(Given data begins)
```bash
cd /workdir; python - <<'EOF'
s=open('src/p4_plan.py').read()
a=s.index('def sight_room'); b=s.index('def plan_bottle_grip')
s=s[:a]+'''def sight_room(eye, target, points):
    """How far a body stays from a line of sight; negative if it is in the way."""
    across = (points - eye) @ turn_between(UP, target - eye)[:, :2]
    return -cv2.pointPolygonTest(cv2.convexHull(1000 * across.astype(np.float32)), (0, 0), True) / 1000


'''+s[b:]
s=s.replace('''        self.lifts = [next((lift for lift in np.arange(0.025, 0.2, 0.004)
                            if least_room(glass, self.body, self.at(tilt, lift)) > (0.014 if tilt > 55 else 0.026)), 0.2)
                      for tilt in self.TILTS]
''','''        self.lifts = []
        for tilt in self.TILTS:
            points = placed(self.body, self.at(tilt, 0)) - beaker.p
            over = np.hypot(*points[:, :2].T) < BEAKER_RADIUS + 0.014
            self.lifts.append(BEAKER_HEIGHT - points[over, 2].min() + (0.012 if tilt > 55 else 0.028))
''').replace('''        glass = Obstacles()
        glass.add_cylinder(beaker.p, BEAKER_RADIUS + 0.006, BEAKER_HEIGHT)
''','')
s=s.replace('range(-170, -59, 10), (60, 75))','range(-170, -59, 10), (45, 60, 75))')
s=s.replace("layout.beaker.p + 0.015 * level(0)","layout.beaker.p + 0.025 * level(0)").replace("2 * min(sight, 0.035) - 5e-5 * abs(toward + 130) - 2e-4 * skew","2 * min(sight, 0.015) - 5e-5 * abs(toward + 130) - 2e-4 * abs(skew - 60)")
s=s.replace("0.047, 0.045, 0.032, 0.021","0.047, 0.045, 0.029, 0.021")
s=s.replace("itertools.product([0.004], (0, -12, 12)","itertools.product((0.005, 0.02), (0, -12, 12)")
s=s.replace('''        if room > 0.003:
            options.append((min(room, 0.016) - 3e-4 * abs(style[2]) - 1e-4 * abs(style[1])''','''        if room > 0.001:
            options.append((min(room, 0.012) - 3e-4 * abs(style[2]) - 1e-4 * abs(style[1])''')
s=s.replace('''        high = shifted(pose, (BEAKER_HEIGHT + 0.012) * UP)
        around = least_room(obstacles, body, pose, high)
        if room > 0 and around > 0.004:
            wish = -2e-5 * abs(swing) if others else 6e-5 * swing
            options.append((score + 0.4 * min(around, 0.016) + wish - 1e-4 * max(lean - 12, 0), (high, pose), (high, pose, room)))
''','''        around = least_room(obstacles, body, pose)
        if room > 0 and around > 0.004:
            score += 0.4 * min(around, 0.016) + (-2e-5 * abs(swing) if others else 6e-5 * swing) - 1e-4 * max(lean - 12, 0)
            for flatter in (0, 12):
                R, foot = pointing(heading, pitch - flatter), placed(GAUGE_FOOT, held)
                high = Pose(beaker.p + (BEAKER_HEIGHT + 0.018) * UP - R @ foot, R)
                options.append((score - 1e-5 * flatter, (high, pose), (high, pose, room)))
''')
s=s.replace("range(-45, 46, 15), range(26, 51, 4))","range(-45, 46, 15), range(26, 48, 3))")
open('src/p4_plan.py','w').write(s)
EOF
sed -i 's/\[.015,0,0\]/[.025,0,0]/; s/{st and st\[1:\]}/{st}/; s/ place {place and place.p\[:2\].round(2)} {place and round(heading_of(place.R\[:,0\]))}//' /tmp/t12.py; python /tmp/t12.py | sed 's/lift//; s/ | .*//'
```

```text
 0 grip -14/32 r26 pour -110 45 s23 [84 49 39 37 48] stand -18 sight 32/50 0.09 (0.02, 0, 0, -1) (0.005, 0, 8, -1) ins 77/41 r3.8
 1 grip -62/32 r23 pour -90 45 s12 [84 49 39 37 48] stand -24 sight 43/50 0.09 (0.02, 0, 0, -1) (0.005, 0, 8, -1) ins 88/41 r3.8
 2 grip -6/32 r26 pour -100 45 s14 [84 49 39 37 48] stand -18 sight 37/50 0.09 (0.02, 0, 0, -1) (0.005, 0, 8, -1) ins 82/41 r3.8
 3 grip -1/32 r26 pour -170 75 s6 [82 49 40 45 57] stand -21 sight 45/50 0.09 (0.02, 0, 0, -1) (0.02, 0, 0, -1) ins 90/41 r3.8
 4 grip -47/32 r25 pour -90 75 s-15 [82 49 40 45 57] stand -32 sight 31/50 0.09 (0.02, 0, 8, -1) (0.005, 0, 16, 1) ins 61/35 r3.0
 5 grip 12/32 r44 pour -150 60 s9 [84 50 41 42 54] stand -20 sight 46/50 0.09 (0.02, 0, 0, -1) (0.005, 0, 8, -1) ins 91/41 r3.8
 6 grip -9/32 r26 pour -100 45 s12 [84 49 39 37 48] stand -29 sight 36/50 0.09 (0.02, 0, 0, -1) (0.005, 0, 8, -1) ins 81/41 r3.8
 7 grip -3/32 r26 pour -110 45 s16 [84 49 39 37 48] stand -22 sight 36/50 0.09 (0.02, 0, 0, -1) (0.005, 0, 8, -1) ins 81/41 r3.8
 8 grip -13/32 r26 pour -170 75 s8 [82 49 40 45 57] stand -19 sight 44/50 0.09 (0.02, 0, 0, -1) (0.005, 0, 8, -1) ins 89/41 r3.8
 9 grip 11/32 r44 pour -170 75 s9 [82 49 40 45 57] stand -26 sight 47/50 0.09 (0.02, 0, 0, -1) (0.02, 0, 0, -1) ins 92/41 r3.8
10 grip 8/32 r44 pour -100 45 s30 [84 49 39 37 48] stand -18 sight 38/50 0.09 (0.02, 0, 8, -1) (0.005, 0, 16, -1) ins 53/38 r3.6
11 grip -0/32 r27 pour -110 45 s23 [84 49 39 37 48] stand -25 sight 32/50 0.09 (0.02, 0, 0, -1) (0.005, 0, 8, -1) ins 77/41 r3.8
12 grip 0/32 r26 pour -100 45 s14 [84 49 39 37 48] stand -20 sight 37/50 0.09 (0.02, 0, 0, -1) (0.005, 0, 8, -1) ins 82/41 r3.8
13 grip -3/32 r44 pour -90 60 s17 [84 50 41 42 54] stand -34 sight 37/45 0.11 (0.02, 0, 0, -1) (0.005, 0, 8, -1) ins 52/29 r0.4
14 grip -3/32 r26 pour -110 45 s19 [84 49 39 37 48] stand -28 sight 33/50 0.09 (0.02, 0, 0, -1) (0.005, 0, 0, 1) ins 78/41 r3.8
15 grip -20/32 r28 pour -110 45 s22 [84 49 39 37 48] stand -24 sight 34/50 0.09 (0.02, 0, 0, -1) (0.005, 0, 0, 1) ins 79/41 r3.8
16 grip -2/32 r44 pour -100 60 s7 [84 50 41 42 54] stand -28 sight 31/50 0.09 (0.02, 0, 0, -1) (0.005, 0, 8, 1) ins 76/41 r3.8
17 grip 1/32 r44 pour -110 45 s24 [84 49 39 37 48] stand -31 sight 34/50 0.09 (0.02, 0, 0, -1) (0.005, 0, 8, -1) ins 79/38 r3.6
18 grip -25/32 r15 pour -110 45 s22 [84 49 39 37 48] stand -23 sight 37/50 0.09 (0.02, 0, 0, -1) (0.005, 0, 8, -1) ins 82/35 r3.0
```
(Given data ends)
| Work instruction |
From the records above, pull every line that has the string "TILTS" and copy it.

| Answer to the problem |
                      for tilt in self.TILTS]
        for tilt in self.TILTS:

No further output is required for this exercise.